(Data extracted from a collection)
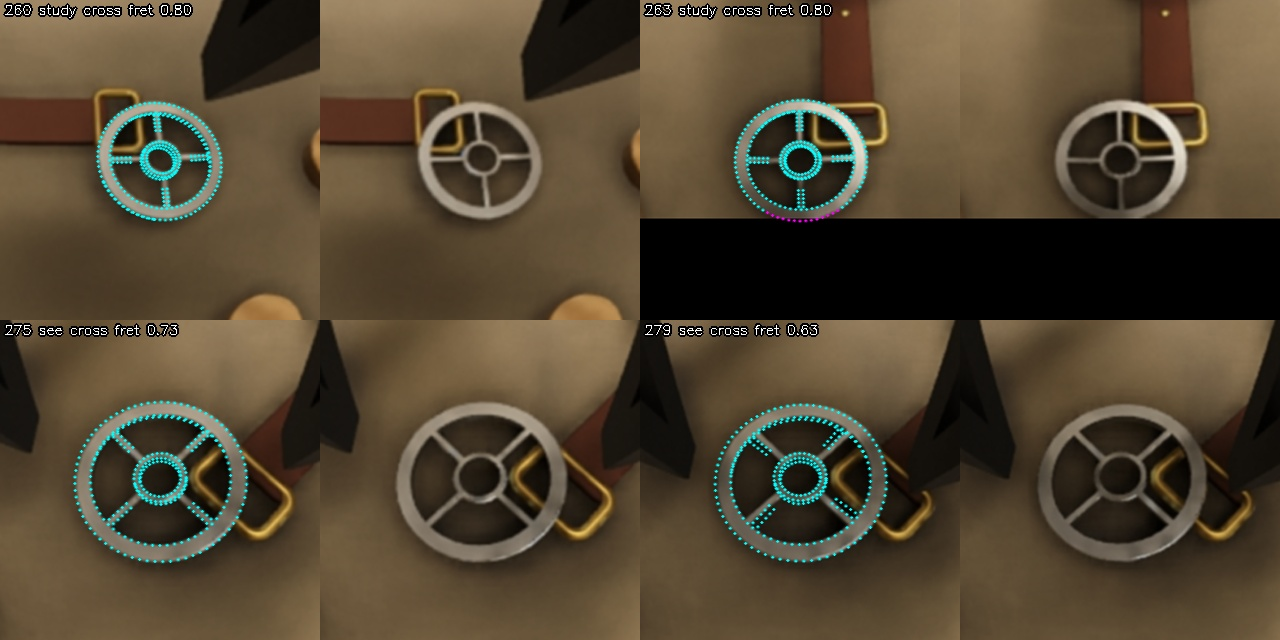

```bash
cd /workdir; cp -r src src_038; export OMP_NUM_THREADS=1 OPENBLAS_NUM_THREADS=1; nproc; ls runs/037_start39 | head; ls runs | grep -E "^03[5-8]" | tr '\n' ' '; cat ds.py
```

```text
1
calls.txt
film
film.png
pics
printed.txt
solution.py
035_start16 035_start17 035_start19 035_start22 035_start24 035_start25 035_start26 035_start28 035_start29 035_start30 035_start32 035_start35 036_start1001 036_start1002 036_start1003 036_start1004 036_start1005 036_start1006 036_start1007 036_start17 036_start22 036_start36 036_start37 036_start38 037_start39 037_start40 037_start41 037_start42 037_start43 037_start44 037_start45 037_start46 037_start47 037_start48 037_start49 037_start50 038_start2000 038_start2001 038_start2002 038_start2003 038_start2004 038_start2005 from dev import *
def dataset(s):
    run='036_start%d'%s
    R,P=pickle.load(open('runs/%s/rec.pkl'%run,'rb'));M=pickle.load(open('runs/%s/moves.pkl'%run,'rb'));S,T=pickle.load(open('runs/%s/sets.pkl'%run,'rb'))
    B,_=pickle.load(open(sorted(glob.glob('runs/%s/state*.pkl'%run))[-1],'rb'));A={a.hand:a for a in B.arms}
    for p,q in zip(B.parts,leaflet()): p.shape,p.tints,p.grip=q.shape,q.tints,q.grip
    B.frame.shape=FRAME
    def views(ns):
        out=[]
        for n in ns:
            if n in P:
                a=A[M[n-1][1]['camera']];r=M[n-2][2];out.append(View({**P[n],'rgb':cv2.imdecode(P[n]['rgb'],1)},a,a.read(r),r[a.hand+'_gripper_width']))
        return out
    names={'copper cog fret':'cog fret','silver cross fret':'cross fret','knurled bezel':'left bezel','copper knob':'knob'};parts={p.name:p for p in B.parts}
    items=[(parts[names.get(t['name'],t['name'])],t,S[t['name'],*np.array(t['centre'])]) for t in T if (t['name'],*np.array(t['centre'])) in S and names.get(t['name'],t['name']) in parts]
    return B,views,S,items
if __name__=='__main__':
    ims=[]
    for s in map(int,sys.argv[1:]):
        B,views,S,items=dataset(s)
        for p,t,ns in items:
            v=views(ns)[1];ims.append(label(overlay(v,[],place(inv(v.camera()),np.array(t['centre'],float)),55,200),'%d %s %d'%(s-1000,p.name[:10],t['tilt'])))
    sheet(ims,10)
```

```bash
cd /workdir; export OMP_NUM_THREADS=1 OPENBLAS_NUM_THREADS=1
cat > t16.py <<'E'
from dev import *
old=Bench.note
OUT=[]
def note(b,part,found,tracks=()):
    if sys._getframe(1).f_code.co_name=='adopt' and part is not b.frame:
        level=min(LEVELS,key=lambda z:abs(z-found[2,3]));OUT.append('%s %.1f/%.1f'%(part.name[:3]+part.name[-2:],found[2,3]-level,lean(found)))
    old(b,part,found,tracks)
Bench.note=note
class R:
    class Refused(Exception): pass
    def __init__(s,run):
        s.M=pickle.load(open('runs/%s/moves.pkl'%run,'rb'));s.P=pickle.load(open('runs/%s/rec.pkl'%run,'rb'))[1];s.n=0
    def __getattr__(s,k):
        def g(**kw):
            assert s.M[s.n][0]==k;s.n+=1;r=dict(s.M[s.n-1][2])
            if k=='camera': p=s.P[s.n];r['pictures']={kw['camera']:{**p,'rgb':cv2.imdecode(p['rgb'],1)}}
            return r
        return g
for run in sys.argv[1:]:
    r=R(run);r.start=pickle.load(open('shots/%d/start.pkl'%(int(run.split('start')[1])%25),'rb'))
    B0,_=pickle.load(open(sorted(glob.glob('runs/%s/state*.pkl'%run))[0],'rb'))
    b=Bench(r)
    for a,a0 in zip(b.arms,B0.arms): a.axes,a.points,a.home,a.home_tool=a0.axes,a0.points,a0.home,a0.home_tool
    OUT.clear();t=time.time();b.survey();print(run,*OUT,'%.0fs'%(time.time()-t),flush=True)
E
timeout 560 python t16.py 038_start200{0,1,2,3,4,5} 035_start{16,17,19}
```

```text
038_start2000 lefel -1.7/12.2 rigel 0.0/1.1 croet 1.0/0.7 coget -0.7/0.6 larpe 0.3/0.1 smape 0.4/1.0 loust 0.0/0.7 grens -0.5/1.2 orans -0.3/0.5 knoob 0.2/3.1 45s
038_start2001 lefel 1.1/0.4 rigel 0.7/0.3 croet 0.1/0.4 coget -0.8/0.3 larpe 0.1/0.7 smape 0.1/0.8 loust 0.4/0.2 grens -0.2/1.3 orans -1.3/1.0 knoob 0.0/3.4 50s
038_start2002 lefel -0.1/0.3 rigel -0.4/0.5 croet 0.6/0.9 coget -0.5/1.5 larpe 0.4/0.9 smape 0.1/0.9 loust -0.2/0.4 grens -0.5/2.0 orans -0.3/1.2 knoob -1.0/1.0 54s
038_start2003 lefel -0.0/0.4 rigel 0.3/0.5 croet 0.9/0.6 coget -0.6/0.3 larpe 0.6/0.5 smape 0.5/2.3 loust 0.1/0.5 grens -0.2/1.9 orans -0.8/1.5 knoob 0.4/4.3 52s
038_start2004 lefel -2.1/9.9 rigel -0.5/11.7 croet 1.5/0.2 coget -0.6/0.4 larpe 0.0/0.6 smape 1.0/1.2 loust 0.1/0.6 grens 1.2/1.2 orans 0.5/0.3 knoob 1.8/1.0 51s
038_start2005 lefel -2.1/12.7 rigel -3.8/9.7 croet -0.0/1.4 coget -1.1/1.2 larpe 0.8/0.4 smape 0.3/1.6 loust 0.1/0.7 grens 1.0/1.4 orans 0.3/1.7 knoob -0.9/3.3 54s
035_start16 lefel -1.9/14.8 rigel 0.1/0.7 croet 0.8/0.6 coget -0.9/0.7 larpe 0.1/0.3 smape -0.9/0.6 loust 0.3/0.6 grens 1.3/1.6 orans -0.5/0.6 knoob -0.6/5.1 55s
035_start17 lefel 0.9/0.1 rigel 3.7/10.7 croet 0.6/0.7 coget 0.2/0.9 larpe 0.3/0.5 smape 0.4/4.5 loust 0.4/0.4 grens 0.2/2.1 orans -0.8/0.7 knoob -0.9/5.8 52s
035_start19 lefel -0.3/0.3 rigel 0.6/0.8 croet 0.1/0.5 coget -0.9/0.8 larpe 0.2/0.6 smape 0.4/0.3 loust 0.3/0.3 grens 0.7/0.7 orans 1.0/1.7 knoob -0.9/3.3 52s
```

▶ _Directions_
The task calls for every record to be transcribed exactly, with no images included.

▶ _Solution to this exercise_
```bash
cd /workdir; cp -r src src_038; export OMP_NUM_THREADS=1 OPENBLAS_NUM_THREADS=1; nproc; ls runs/037_start39 | head; ls runs | grep -E "^03[5-8]" | tr '\n' ' '; cat ds.py
```

```text
1
calls.txt
film
film.png
pics
printed.txt
solution.py
035_start16 035_start17 035_start19 035_start22 035_start24 035_start25 035_start26 035_start28 035_start29 035_start30 035_start32 035_start35 036_start1001 036_start1002 036_start1003 036_start1004 036_start1005 036_start1006 036_start1007 036_start17 036_start22 036_start36 036_start37 036_start38 037_start39 037_start40 037_start41 037_start42 037_start43 037_start44 037_start45 037_start46 037_start47 037_start48 037_start49 037_start50 038_start2000 038_start2001 038_start2002 038_start2003 038_start2004 038_start2005 from dev import *
def dataset(s):
    run='036_start%d'%s
    R,P=pickle.load(open('runs/%s/rec.pkl'%run,'rb'));M=pickle.load(open('runs/%s/moves.pkl'%run,'rb'));S,T=pickle.load(open('runs/%s/sets.pkl'%run,'rb'))
    B,_=pickle.load(open(sorted(glob.glob('runs/%s/state*.pkl'%run))[-1],'rb'));A={a.hand:a for a in B.arms}
    for p,q in zip(B.parts,leaflet()): p.shape,p.tints,p.grip=q.shape,q.tints,q.grip
    B.frame.shape=FRAME
    def views(ns):
        out=[]
        for n in ns:
            if n in P:
                a=A[M[n-1][1]['camera']];r=M[n-2][2];out.append(View({**P[n],'rgb':cv2.imdecode(P[n]['rgb'],1)},a,a.read(r),r[a.hand+'_gripper_width']))
        return out
    names={'copper cog fret':'cog fret','silver cross fret':'cross fret','knurled bezel':'left bezel','copper knob':'knob'};parts={p.name:p for p in B.parts}
    items=[(parts[names.get(t['name'],t['name'])],t,S[t['name'],*np.array(t['centre'])]) for t in T if (t['name'],*np.array(t['centre'])) in S and names.get(t['name'],t['name']) in parts]
    return B,views,S,items
if __name__=='__main__':
    ims=[]
    for s in map(int,sys.argv[1:]):
        B,views,S,items=dataset(s)
        for p,t,ns in items:
            v=views(ns)[1];ims.append(label(overlay(v,[],place(inv(v.camera()),np.array(t['centre'],float)),55,200),'%d %s %d'%(s-1000,p.name[:10],t['tilt'])))
    sheet(ims,10)
```

```bash
cd /workdir; export OMP_NUM_THREADS=1 OPENBLAS_NUM_THREADS=1
cat > t16.py <<'E'
from dev import *
old=Bench.note
OUT=[]
def note(b,part,found,tracks=()):
    if sys._getframe(1).f_code.co_name=='adopt' and part is not b.frame:
        level=min(LEVELS,key=lambda z:abs(z-found[2,3]));OUT.append('%s %.1f/%.1f'%(part.name[:3]+part.name[-2:],found[2,3]-level,lean(found)))
    old(b,part,found,tracks)
Bench.note=note
class R:
    class Refused(Exception): pass
    def __init__(s,run):
        s.M=pickle.load(open('runs/%s/moves.pkl'%run,'rb'));s.P=pickle.load(open('runs/%s/rec.pkl'%run,'rb'))[1];s.n=0
    def __getattr__(s,k):
        def g(**kw):
            assert s.M[s.n][0]==k;s.n+=1;r=dict(s.M[s.n-1][2])
            if k=='camera': p=s.P[s.n];r['pictures']={kw['camera']:{**p,'rgb':cv2.imdecode(p['rgb'],1)}}
            return r
        return g
for run in sys.argv[1:]:
    r=R(run);r.start=pickle.load(open('shots/%d/start.pkl'%(int(run.split('start')[1])%25),'rb'))
    B0,_=pickle.load(open(sorted(glob.glob('runs/%s/state*.pkl'%run))[0],'rb'))
    b=Bench(r)
    for a,a0 in zip(b.arms,B0.arms): a.axes,a.points,a.home,a.home_tool=a0.axes,a0.points,a0.home,a0.home_tool
    OUT.clear();t=time.time();b.survey();print(run,*OUT,'%.0fs'%(time.time()-t),flush=True)
E
timeout 560 python t16.py 038_start200{0,1,2,3,4,5} 035_start{16,17,19}
```

```text
038_start2000 lefel -1.7/12.2 rigel 0.0/1.1 croet 1.0/0.7 coget -0.7/0.6 larpe 0.3/0.1 smape 0.4/1.0 loust 0.0/0.7 grens -0.5/1.2 orans -0.3/0.5 knoob 0.2/3.1 45s
038_start2001 lefel 1.1/0.4 rigel 0.7/0.3 croet 0.1/0.4 coget -0.8/0.3 larpe 0.1/0.7 smape 0.1/0.8 loust 0.4/0.2 grens -0.2/1.3 orans -1.3/1.0 knoob 0.0/3.4 50s
038_start2002 lefel -0.1/0.3 rigel -0.4/0.5 croet 0.6/0.9 coget -0.5/1.5 larpe 0.4/0.9 smape 0.1/0.9 loust -0.2/0.4 grens -0.5/2.0 orans -0.3/1.2 knoob -1.0/1.0 54s
038_start2003 lefel -0.0/0.4 rigel 0.3/0.5 croet 0.9/0.6 coget -0.6/0.3 larpe 0.6/0.5 smape 0.5/2.3 loust 0.1/0.5 grens -0.2/1.9 orans -0.8/1.5 knoob 0.4/4.3 52s
038_start2004 lefel -2.1/9.9 rigel -0.5/11.7 croet 1.5/0.2 coget -0.6/0.4 larpe 0.0/0.6 smape 1.0/1.2 loust 0.1/0.6 grens 1.2/1.2 orans 0.5/0.3 knoob 1.8/1.0 51s
038_start2005 lefel -2.1/12.7 rigel -3.8/9.7 croet -0.0/1.4 coget -1.1/1.2 larpe 0.8/0.4 smape 0.3/1.6 loust 0.1/0.7 grens 1.0/1.4 orans 0.3/1.7 knoob -0.9/3.3 54s
035_start16 lefel -1.9/14.8 rigel 0.1/0.7 croet 0.8/0.6 coget -0.9/0.7 larpe 0.1/0.3 smape -0.9/0.6 loust 0.3/0.6 grens 1.3/1.6 orans -0.5/0.6 knoob -0.6/5.1 55s
035_start17 lefel 0.9/0.1 rigel 3.7/10.7 croet 0.6/0.7 coget 0.2/0.9 larpe 0.3/0.5 smape 0.4/4.5 loust 0.4/0.4 grens 0.2/2.1 orans -0.8/0.7 knoob -0.9/5.8 52s
035_start19 lefel -0.3/0.3 rigel 0.6/0.8 croet 0.1/0.5 coget -0.9/0.8 larpe 0.2/0.6 smape 0.4/0.3 loust 0.3/0.3 grens 0.7/0.7 orans 1.0/1.7 knoob -0.9/3.3 52s
```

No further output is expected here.